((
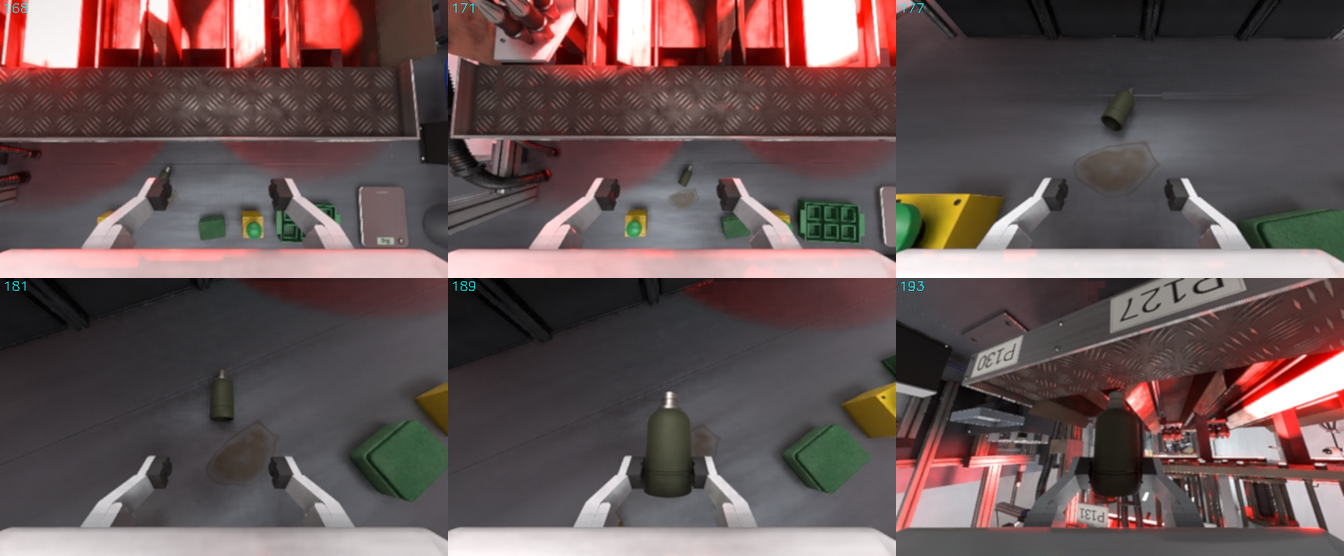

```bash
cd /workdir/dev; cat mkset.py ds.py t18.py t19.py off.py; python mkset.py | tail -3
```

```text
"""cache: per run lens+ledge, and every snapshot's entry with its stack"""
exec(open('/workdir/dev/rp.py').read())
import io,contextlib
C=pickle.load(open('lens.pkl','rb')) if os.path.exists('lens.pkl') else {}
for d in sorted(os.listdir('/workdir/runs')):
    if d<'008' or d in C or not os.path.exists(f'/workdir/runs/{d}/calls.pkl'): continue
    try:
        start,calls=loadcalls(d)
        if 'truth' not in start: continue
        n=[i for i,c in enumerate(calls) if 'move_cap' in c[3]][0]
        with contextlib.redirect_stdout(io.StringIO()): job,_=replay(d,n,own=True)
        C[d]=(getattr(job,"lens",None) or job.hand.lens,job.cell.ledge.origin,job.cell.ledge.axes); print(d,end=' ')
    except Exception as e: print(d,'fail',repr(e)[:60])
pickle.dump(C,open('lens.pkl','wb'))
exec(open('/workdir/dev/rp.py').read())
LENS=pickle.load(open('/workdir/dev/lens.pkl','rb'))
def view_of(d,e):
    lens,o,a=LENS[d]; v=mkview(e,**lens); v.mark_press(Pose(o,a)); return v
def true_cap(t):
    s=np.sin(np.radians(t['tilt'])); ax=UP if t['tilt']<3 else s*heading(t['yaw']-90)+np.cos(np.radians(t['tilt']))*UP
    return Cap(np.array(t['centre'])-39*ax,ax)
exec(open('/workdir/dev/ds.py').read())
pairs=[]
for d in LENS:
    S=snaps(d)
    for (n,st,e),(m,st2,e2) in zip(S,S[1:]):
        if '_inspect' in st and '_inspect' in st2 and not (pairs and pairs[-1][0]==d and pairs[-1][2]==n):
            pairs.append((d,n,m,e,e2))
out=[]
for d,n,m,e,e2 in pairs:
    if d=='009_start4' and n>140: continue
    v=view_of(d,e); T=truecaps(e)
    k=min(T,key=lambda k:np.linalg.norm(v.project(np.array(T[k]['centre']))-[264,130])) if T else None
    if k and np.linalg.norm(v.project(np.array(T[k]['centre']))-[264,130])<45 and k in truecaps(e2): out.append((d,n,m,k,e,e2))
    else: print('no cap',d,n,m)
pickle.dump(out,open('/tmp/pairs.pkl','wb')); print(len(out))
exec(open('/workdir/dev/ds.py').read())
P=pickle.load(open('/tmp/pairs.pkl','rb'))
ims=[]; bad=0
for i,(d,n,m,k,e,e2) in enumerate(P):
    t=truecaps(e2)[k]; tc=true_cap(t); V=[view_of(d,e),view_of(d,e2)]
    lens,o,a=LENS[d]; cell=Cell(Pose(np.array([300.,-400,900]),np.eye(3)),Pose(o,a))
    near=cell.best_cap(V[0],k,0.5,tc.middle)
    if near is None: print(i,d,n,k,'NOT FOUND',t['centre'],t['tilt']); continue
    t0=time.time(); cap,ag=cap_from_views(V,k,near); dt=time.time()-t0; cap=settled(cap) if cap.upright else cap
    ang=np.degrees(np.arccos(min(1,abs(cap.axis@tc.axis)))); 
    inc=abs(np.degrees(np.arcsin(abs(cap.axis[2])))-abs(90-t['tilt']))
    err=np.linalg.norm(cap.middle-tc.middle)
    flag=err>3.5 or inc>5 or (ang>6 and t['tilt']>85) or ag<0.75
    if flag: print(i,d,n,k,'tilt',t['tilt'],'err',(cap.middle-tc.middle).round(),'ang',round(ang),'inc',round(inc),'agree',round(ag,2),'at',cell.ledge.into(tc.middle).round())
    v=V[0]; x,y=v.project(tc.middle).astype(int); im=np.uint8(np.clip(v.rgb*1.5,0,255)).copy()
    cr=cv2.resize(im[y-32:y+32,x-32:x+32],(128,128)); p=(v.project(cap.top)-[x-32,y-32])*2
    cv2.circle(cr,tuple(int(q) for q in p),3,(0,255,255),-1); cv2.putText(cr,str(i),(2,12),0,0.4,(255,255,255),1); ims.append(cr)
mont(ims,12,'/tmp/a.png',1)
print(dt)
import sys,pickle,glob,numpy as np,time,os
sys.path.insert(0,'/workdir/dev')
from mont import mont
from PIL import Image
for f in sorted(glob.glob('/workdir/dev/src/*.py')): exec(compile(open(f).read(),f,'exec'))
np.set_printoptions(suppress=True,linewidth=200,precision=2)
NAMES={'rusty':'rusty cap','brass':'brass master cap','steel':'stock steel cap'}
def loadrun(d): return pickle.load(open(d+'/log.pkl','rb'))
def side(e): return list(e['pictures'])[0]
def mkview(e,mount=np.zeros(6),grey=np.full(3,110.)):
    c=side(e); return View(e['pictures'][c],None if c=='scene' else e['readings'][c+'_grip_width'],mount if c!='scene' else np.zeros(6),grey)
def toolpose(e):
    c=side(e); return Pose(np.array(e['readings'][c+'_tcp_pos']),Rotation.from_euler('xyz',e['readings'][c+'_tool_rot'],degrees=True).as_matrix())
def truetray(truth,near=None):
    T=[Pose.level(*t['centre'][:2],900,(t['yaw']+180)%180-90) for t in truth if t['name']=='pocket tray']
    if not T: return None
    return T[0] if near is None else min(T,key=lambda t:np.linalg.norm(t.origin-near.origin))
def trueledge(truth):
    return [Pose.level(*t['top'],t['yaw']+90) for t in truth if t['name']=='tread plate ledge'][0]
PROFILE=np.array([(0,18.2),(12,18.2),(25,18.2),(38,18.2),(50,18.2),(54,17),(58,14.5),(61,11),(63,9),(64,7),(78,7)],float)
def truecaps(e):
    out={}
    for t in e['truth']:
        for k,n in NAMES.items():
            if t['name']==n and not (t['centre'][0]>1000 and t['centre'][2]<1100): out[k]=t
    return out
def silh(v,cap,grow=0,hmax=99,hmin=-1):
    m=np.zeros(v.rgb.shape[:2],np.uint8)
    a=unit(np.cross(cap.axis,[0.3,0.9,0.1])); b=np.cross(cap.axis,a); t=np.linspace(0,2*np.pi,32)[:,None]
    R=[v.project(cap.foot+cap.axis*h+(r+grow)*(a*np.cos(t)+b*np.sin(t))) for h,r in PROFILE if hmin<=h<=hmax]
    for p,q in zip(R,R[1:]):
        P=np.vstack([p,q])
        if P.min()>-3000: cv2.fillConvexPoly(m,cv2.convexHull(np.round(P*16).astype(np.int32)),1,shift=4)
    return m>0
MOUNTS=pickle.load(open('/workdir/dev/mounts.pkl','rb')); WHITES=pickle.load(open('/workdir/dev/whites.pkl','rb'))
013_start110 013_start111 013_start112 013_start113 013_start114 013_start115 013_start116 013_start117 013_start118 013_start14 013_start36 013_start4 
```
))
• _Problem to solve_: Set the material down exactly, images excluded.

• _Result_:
```bash
cd /workdir/dev; cat mkset.py ds.py t18.py t19.py off.py; python mkset.py | tail -3
```

```text
"""cache: per run lens+ledge, and every snapshot's entry with its stack"""
exec(open('/workdir/dev/rp.py').read())
import io,contextlib
C=pickle.load(open('lens.pkl','rb')) if os.path.exists('lens.pkl') else {}
for d in sorted(os.listdir('/workdir/runs')):
    if d<'008' or d in C or not os.path.exists(f'/workdir/runs/{d}/calls.pkl'): continue
    try:
        start,calls=loadcalls(d)
        if 'truth' not in start: continue
        n=[i for i,c in enumerate(calls) if 'move_cap' in c[3]][0]
        with contextlib.redirect_stdout(io.StringIO()): job,_=replay(d,n,own=True)
        C[d]=(getattr(job,"lens",None) or job.hand.lens,job.cell.ledge.origin,job.cell.ledge.axes); print(d,end=' ')
    except Exception as e: print(d,'fail',repr(e)[:60])
pickle.dump(C,open('lens.pkl','wb'))
exec(open('/workdir/dev/rp.py').read())
LENS=pickle.load(open('/workdir/dev/lens.pkl','rb'))
def view_of(d,e):
    lens,o,a=LENS[d]; v=mkview(e,**lens); v.mark_press(Pose(o,a)); return v
def true_cap(t):
    s=np.sin(np.radians(t['tilt'])); ax=UP if t['tilt']<3 else s*heading(t['yaw']-90)+np.cos(np.radians(t['tilt']))*UP
    return Cap(np.array(t['centre'])-39*ax,ax)
exec(open('/workdir/dev/ds.py').read())
pairs=[]
for d in LENS:
    S=snaps(d)
    for (n,st,e),(m,st2,e2) in zip(S,S[1:]):
        if '_inspect' in st and '_inspect' in st2 and not (pairs and pairs[-1][0]==d and pairs[-1][2]==n):
            pairs.append((d,n,m,e,e2))
out=[]
for d,n,m,e,e2 in pairs:
    if d=='009_start4' and n>140: continue
    v=view_of(d,e); T=truecaps(e)
    k=min(T,key=lambda k:np.linalg.norm(v.project(np.array(T[k]['centre']))-[264,130])) if T else None
    if k and np.linalg.norm(v.project(np.array(T[k]['centre']))-[264,130])<45 and k in truecaps(e2): out.append((d,n,m,k,e,e2))
    else: print('no cap',d,n,m)
pickle.dump(out,open('/tmp/pairs.pkl','wb')); print(len(out))
exec(open('/workdir/dev/ds.py').read())
P=pickle.load(open('/tmp/pairs.pkl','rb'))
ims=[]; bad=0
for i,(d,n,m,k,e,e2) in enumerate(P):
    t=truecaps(e2)[k]; tc=true_cap(t); V=[view_of(d,e),view_of(d,e2)]
    lens,o,a=LENS[d]; cell=Cell(Pose(np.array([300.,-400,900]),np.eye(3)),Pose(o,a))
    near=cell.best_cap(V[0],k,0.5,tc.middle)
    if near is None: print(i,d,n,k,'NOT FOUND',t['centre'],t['tilt']); continue
    t0=time.time(); cap,ag=cap_from_views(V,k,near); dt=time.time()-t0; cap=settled(cap) if cap.upright else cap
    ang=np.degrees(np.arccos(min(1,abs(cap.axis@tc.axis)))); 
    inc=abs(np.degrees(np.arcsin(abs(cap.axis[2])))-abs(90-t['tilt']))
    err=np.linalg.norm(cap.middle-tc.middle)
    flag=err>3.5 or inc>5 or (ang>6 and t['tilt']>85) or ag<0.75
    if flag: print(i,d,n,k,'tilt',t['tilt'],'err',(cap.middle-tc.middle).round(),'ang',round(ang),'inc',round(inc),'agree',round(ag,2),'at',cell.ledge.into(tc.middle).round())
    v=V[0]; x,y=v.project(tc.middle).astype(int); im=np.uint8(np.clip(v.rgb*1.5,0,255)).copy()
    cr=cv2.resize(im[y-32:y+32,x-32:x+32],(128,128)); p=(v.project(cap.top)-[x-32,y-32])*2
    cv2.circle(cr,tuple(int(q) for q in p),3,(0,255,255),-1); cv2.putText(cr,str(i),(2,12),0,0.4,(255,255,255),1); ims.append(cr)
mont(ims,12,'/tmp/a.png',1)
print(dt)
import sys,pickle,glob,numpy as np,time,os
sys.path.insert(0,'/workdir/dev')
from mont import mont
from PIL import Image
for f in sorted(glob.glob('/workdir/dev/src/*.py')): exec(compile(open(f).read(),f,'exec'))
np.set_printoptions(suppress=True,linewidth=200,precision=2)
NAMES={'rusty':'rusty cap','brass':'brass master cap','steel':'stock steel cap'}
def loadrun(d): return pickle.load(open(d+'/log.pkl','rb'))
def side(e): return list(e['pictures'])[0]
def mkview(e,mount=np.zeros(6),grey=np.full(3,110.)):
    c=side(e); return View(e['pictures'][c],None if c=='scene' else e['readings'][c+'_grip_width'],mount if c!='scene' else np.zeros(6),grey)
def toolpose(e):
    c=side(e); return Pose(np.array(e['readings'][c+'_tcp_pos']),Rotation.from_euler('xyz',e['readings'][c+'_tool_rot'],degrees=True).as_matrix())
def truetray(truth,near=None):
    T=[Pose.level(*t['centre'][:2],900,(t['yaw']+180)%180-90) for t in truth if t['name']=='pocket tray']
    if not T: return None
    return T[0] if near is None else min(T,key=lambda t:np.linalg.norm(t.origin-near.origin))
def trueledge(truth):
    return [Pose.level(*t['top'],t['yaw']+90) for t in truth if t['name']=='tread plate ledge'][0]
PROFILE=np.array([(0,18.2),(12,18.2),(25,18.2),(38,18.2),(50,18.2),(54,17),(58,14.5),(61,11),(63,9),(64,7),(78,7)],float)
def truecaps(e):
    out={}
    for t in e['truth']:
        for k,n in NAMES.items():
            if t['name']==n and not (t['centre'][0]>1000 and t['centre'][2]<1100): out[k]=t
    return out
def silh(v,cap,grow=0,hmax=99,hmin=-1):
    m=np.zeros(v.rgb.shape[:2],np.uint8)
    a=unit(np.cross(cap.axis,[0.3,0.9,0.1])); b=np.cross(cap.axis,a); t=np.linspace(0,2*np.pi,32)[:,None]
    R=[v.project(cap.foot+cap.axis*h+(r+grow)*(a*np.cos(t)+b*np.sin(t))) for h,r in PROFILE if hmin<=h<=hmax]
    for p,q in zip(R,R[1:]):
        P=np.vstack([p,q])
        if P.min()>-3000: cv2.fillConvexPoly(m,cv2.convexHull(np.round(P*16).astype(np.int32)),1,shift=4)
    return m>0
MOUNTS=pickle.load(open('/workdir/dev/mounts.pkl','rb')); WHITES=pickle.load(open('/workdir/dev/whites.pkl','rb'))
013_start110 013_start111 013_start112 013_start113 013_start114 013_start115 013_start116 013_start117 013_start118 013_start14 013_start36 013_start4 
```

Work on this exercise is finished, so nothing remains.